04/06/2007

R. C.

Alguns corações respiram no escuro
como árvores na noite.
O meu também.
Algumas vidas são mares.
A minha não.

Aos meus mortos dou a minha gramática.
Ando dentro de bosques registando cristais.
Trago os cristais para os meus mortos.
A minha gramática respira no escuro deles.

Somos três ao balcão.
Sou o terceiro.
Os nossos olhares são oxidados.
Ouço mais do que digo.

Certa tarde, num urinol de café,
um cigano apontou-me à cabeça uma pistola.
Queria vender-ma:
– Estou a brincar contigo, pá, 30 contos, queres?

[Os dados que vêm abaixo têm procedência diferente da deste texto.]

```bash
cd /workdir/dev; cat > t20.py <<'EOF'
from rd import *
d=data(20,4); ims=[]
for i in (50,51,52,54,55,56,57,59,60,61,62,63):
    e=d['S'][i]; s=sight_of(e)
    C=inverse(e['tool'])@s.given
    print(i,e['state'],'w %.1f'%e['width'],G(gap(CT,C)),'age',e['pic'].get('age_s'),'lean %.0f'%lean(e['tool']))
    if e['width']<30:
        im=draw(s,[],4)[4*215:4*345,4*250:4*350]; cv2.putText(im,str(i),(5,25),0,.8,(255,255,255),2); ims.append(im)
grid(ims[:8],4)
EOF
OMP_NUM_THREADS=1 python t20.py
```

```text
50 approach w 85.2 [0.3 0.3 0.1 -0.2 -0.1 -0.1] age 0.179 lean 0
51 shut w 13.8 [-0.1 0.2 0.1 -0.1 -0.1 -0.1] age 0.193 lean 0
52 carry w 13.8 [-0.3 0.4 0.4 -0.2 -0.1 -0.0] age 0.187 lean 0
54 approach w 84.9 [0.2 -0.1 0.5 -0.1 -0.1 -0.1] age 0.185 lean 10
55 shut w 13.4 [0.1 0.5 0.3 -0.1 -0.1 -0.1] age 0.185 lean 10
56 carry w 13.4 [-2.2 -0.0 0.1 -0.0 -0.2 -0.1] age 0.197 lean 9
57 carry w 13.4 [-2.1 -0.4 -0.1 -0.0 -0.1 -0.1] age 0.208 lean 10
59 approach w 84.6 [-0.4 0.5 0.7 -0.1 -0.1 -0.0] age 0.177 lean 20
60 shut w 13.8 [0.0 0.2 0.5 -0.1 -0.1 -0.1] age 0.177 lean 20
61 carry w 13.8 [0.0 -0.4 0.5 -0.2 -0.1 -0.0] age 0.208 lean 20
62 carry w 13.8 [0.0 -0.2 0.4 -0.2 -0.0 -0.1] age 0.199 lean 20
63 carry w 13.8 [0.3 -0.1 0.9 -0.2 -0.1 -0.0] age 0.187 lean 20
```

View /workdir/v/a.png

A minha cabeça anoitece desde manhã.
O meu corpo é uma árvore de sangue.
O meu corpo usa ossos de azulejo.
O meu corpo é um cavalo de madeira.

Os meus mortos tiveram mulheres de que foram.
Vivo-os na minha noite – e no meu licor.
Pertenço-lhes totalmente.
O meu cão amarelo integra-os.

Ainda não sou estrangeiro porque a Mãe vive.
As casas amarelecem como papéis.
Escrevo mortalmente com a vida ao lado.
As ruas reais são o matadouro dos sonhos.

As cidades, cheias de mortos que ficam,
não acodem aos vivos que passam.
Janelas delas lustram o sol.
Nos telhados laca a prata dos gatos.

Estou há muitos anos na floresta.
Mesmo estando ao balcão, sou no bosque.
Os mortos cirandam a dorso de veados.
Fadas malignas envenenam as águas.

Azulejos e cristais tinem dedos vivos.
Fitas de luz no teatro das noites (as minhas, as vossas).
Nós vivemos vinagre, sonhamos azeite.
No pátio, mulheres engordam homens de matança.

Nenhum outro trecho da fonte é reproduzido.